Most studies that have used MRI machines to find links between the brain’s structure or function and complex mental traits had an average of 23 participants, but thousands are needed to find reliable results
16 March 2022
Brain scanning studies that use magnetic resonance imaging (MRI) machines are often said to show links between the brain’s structure or patterns of activity and complex traits such as depression, autism and certain aspects of personality. But for years, there have been suspicions that some of the headline-grabbing results aren’t trustworthy. Now, that has been confirmed.
Almost all such research so far has had too few participants to find reliable results, according to a study by Scott Marek at Washington University in St Louis and his colleagues. His group found that such studies need to look at the brains of thousands of people; they usually include an average of about 23 individuals.

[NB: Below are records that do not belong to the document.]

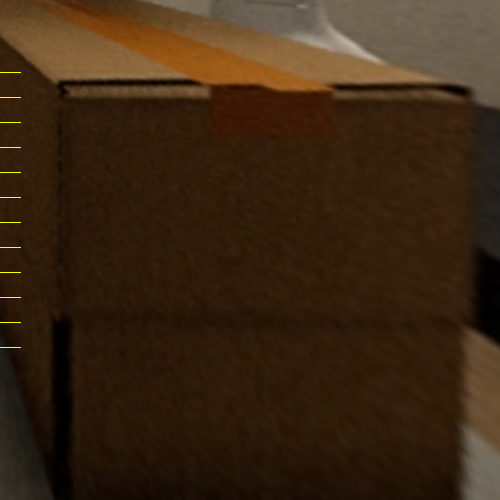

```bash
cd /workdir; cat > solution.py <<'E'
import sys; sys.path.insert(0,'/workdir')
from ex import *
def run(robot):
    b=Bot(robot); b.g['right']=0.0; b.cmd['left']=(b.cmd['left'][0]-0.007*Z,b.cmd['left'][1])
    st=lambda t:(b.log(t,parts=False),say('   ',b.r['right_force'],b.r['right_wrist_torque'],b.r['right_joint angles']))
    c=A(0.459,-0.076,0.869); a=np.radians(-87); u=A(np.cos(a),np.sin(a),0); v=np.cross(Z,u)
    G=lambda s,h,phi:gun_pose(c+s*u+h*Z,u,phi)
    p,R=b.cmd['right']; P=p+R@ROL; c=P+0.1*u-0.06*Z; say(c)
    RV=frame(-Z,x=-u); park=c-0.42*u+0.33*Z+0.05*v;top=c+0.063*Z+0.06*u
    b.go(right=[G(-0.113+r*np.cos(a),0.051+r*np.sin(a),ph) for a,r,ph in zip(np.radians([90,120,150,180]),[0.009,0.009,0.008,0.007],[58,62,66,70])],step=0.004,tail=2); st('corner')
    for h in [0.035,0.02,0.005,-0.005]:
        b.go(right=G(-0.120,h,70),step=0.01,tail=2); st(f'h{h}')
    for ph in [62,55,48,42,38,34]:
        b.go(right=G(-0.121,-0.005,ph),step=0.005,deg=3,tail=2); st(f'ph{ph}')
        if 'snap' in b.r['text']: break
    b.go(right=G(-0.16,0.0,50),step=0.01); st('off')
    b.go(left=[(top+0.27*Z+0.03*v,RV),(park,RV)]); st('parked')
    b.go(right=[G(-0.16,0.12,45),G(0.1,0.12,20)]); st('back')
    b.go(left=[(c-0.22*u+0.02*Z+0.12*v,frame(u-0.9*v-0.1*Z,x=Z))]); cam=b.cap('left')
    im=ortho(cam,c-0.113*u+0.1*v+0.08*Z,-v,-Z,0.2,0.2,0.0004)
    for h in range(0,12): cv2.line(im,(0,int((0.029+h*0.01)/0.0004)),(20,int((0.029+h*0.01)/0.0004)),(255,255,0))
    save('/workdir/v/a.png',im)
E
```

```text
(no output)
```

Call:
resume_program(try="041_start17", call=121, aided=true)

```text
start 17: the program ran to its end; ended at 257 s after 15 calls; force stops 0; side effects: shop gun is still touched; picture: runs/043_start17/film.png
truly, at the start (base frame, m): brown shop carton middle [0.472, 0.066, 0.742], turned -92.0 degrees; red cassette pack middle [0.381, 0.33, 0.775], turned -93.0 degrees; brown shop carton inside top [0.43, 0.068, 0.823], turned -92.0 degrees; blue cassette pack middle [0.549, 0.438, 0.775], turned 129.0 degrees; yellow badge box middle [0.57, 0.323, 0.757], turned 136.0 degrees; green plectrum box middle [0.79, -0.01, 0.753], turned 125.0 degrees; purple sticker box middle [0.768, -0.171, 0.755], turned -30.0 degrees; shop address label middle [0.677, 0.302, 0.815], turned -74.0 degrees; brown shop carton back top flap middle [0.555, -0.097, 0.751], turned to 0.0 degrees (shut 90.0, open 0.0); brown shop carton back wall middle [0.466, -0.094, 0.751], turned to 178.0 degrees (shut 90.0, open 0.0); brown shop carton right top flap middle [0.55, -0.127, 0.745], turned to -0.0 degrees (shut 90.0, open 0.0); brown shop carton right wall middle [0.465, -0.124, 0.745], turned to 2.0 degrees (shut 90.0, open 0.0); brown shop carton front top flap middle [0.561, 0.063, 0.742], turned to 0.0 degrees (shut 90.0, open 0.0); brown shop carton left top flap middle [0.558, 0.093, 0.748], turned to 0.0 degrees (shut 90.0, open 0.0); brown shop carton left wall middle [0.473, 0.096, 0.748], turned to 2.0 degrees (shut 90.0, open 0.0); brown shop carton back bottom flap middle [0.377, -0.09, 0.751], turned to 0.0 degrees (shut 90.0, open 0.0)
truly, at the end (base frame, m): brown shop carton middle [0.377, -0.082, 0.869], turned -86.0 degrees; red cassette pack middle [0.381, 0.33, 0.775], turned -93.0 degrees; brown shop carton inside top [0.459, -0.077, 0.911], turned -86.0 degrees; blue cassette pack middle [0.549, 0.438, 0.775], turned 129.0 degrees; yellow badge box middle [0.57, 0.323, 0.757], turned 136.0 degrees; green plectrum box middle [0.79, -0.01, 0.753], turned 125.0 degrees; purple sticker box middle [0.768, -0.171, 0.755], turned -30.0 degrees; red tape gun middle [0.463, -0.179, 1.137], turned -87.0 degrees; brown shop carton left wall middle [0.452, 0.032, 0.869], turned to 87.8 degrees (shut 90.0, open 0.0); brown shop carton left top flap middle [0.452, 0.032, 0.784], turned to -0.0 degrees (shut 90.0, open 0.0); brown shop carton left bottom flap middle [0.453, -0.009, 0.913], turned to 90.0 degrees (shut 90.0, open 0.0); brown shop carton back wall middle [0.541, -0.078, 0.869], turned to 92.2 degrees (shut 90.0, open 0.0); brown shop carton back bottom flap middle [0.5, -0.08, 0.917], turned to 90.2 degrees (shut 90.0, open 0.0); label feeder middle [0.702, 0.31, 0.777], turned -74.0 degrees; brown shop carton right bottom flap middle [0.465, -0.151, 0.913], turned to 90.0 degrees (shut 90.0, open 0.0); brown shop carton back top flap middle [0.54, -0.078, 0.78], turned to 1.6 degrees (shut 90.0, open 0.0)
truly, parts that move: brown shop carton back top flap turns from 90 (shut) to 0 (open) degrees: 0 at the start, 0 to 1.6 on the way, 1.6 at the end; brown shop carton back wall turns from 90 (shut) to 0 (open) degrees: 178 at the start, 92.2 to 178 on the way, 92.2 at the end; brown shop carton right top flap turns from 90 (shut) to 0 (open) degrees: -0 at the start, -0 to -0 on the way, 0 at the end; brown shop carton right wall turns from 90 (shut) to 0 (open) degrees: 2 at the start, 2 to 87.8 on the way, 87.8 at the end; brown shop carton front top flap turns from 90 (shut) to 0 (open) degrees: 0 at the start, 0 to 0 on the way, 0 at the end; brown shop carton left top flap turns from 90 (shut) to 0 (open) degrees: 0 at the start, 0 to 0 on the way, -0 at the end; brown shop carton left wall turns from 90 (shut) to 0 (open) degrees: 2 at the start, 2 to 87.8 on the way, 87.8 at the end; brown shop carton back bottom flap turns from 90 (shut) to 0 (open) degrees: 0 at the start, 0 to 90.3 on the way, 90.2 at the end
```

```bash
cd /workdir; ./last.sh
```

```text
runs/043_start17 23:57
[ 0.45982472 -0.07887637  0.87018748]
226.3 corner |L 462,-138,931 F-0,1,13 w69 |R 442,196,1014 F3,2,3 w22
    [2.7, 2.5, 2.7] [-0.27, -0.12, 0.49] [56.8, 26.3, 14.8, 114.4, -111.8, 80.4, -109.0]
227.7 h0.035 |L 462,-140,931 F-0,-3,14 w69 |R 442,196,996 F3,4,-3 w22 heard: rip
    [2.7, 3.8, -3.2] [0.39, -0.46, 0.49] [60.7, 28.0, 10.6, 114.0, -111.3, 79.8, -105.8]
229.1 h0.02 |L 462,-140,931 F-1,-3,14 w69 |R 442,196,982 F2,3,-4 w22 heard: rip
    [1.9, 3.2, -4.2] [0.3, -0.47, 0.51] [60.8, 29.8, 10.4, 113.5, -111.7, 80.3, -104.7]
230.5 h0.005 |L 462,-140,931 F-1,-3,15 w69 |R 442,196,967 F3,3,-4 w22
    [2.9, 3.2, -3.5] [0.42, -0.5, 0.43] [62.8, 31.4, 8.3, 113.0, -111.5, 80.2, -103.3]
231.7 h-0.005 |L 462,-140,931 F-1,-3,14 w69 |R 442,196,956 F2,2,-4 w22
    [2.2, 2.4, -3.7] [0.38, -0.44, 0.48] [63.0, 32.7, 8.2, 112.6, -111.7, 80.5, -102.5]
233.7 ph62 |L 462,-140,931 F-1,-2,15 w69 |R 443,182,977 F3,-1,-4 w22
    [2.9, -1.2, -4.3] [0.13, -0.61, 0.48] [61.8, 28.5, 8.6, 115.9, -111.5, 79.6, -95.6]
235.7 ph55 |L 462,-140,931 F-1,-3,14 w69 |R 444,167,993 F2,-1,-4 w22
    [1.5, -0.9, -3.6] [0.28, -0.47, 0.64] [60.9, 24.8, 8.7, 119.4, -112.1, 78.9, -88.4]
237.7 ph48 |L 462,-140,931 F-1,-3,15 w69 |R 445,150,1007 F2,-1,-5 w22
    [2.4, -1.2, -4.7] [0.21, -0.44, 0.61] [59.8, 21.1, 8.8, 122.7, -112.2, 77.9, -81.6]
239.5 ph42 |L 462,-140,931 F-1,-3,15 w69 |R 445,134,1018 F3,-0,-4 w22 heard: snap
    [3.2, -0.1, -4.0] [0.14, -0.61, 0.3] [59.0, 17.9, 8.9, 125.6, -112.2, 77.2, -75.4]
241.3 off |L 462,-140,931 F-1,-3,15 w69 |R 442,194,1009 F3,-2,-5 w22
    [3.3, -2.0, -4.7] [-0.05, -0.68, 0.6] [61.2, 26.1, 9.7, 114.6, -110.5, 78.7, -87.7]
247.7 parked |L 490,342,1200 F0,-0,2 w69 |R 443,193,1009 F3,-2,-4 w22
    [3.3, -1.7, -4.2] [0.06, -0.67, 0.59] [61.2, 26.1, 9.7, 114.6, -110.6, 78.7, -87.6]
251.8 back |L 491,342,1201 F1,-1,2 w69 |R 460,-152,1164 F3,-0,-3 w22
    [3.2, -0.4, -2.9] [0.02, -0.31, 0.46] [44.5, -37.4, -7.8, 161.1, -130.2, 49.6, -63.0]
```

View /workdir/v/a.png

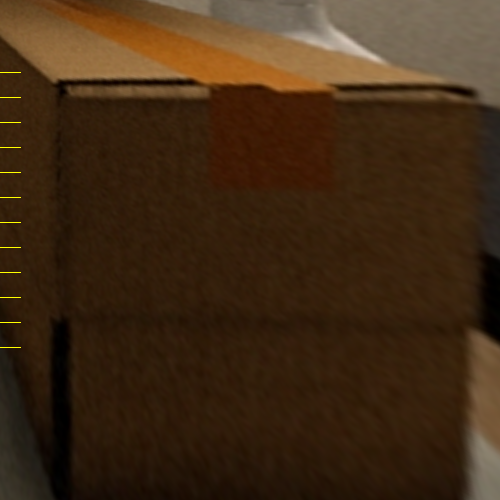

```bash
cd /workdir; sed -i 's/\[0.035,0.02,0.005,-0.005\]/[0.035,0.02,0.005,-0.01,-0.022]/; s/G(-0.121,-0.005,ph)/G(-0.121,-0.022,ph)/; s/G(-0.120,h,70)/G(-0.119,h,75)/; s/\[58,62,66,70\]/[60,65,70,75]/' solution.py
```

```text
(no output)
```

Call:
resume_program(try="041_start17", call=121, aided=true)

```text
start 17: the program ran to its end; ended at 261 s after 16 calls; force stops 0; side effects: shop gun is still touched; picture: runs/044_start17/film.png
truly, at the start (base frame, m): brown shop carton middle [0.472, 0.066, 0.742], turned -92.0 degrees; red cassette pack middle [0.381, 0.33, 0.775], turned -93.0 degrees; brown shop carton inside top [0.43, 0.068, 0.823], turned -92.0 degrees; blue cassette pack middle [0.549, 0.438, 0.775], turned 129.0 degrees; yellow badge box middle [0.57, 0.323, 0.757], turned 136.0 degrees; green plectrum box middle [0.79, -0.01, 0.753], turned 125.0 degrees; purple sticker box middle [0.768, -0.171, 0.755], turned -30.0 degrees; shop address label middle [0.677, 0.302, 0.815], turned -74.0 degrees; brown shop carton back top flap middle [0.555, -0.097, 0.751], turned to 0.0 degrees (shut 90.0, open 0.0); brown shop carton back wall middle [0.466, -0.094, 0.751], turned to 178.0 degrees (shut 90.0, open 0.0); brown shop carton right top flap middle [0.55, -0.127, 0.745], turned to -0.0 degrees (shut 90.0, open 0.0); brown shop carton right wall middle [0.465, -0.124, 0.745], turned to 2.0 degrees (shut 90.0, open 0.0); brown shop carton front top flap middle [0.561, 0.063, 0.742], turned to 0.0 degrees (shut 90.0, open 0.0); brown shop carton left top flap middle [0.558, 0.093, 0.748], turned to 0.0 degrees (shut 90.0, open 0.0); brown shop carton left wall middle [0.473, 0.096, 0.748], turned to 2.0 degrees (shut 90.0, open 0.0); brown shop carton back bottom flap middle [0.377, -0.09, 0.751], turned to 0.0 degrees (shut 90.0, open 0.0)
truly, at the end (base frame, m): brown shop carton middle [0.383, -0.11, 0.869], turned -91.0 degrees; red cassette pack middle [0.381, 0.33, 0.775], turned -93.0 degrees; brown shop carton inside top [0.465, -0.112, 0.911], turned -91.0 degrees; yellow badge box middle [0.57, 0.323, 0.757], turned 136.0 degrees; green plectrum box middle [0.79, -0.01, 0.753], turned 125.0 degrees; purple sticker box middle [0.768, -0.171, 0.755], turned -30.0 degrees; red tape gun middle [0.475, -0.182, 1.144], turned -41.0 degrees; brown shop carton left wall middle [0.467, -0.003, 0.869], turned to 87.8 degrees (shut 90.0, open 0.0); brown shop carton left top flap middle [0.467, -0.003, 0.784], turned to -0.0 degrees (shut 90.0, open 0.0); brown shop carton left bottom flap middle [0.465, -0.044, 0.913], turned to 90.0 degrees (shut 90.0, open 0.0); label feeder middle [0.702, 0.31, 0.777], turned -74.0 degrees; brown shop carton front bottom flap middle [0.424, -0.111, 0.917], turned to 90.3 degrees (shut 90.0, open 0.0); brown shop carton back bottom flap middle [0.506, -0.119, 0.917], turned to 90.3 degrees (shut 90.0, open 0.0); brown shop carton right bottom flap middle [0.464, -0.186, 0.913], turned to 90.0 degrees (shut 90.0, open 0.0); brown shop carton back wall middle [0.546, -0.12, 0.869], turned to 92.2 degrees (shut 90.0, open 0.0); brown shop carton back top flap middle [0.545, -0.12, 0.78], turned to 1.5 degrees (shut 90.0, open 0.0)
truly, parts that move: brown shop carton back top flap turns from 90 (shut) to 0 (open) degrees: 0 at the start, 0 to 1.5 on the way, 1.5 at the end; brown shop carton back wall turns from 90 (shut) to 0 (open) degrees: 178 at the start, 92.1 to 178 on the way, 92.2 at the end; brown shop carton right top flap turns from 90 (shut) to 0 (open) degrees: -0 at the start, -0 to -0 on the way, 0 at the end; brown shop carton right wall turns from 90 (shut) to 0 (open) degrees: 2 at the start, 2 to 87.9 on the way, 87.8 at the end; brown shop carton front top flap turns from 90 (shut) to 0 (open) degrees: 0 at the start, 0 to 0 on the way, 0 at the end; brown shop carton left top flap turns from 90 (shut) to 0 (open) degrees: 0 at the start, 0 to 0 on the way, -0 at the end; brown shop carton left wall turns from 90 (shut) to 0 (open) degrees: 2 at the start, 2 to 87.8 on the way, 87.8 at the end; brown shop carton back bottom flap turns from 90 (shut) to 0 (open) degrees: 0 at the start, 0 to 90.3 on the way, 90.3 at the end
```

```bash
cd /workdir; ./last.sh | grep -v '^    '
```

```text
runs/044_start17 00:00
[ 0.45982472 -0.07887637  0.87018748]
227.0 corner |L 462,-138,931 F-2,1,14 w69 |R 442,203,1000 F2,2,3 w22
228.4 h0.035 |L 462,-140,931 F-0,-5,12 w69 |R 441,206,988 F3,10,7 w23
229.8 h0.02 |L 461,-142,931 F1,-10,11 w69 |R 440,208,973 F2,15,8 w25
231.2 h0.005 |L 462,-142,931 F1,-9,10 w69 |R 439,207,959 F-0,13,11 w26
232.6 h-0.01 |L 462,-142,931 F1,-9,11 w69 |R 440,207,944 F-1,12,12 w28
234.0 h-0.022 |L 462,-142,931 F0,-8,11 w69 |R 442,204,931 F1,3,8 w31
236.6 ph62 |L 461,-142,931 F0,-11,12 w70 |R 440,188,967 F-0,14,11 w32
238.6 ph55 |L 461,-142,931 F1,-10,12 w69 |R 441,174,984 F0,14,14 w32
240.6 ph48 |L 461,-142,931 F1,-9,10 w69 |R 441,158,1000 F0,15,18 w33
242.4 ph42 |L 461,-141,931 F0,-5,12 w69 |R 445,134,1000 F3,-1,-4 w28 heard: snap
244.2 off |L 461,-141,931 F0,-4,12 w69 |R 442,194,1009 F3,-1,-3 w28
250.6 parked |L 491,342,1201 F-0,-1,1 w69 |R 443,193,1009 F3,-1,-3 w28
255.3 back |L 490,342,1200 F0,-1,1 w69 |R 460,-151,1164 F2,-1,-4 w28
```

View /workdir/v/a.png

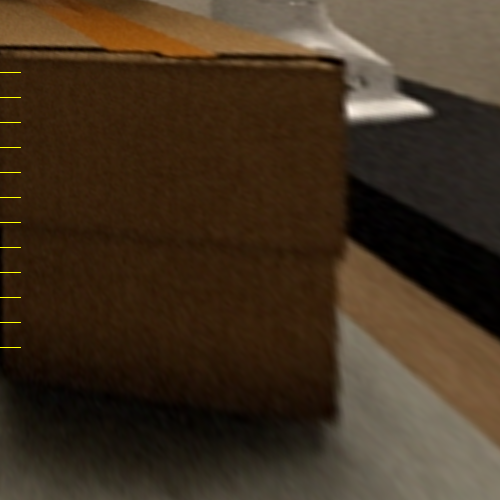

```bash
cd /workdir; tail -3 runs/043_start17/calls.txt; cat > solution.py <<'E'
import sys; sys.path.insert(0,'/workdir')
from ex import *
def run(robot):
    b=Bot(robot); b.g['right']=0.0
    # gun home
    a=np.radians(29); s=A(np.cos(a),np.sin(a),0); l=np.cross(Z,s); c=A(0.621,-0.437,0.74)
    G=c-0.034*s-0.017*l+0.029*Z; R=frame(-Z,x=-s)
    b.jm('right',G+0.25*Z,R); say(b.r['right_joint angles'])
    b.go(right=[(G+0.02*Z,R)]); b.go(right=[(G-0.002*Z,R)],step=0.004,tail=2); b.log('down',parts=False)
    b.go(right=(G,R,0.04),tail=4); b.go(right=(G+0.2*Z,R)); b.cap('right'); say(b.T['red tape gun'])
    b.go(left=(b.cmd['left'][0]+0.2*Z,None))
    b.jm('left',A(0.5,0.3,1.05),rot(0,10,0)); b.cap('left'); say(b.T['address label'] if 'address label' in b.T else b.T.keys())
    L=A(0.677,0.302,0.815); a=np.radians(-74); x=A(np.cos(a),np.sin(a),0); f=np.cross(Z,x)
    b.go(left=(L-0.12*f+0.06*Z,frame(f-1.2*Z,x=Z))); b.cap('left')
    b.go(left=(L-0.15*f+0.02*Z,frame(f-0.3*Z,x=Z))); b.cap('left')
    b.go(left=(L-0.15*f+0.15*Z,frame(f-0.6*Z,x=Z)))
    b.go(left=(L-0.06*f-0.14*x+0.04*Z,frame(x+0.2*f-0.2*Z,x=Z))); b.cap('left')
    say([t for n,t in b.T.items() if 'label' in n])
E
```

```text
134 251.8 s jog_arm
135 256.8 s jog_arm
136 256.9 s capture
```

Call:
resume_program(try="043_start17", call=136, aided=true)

Marek and his team analysed results from three of the largest ongoing neuroimaging studies to date, including the UK Biobank study, which had scanned nearly 36,000 participants at the time. They looked at links between brain structure or functioning and two relatively well-studied traits: cognitive ability and, in children, scores on a checklist for “psychopathology”, a combination of several behavioural measures.
By doing multiple analyses with varying numbers of people, they showed that when small sample sizes were used, they could find apparent correlations between these traits and the brain’s structure or function. But analyses of larger groups showed that these effects were either exaggerated or completely spurious. In some cases, different small samples could reach opposite conclusions, simply because people’s brains are so variable that random chance can sway the results one way or another.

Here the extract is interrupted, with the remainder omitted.